No review, no trust.
32-45 minutes
Bridge to the Notion guide
Now, the slides are just the concept layer. The hands-on part is in the Notion guide.
Think of the Notion guide as your workbook.
It has practice stations you can choose from. You do not need to finish every station. Pick one that matches your comfort level.
If you are newer, start with the profile-to-portfolio brief. If you are comfortable with tools, try the Notion, image, Canva/Figma, or website station.
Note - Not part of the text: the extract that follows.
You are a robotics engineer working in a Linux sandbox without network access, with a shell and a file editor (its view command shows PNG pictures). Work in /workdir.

If you are technical, pay attention to how Codex scopes work, verifies output, and explains what changed.
For the hands-on portion, we will use a simple workflow:
profile material -> portfolio brief -> visual direction -> website draft -> review before sharing
You can use your own public profile, your own resume text, your own personal website, or the fake sample profile in the Notion guide. If you are unsure, use the fake Maya Tan profile. That is the safest option.
45-55 minutes
Safety reminder and exercise start
One important rule: do not paste private information.
Do not paste private phone numbers, private emails, private messages, salary information, references, or internal company material.
Also, do not let Codex invent achievements. If something is not in the source material, Codex should mark it as missing or uncertain.
Open the Notion guide and go to the practice stations.
Start with Station A: turn profile material into a portfolio brief. The goal is not to make the perfect portfolio yet. The goal is to see Codex take source material, structure it, identify what matters, and tell you what needs verification.
During hands-on
Review prompt
Before you accept anything Codex creates, use the review prompt in the guide.
Ask Codex:
- What tools did you use?
- What information did you access?
- What did you create or change?
- What should I verify?
- Are there privacy or permission risks?
- Is this ready to publish, or only ready to review?
That review step is the difference between using Codex casually and using Codex responsibly.
Final 3 minutes
Closing
The main takeaway is this:
Codex is not about prompting harder.
Codex is about setting up a better workbench.
Clear source.
Right tool.
Concrete artifact.
Safe boundary.
Review step.
Use ChatGPT when you want a quick answer.
Use Codex when you want to move work through context, tools, artifacts, checks, and review.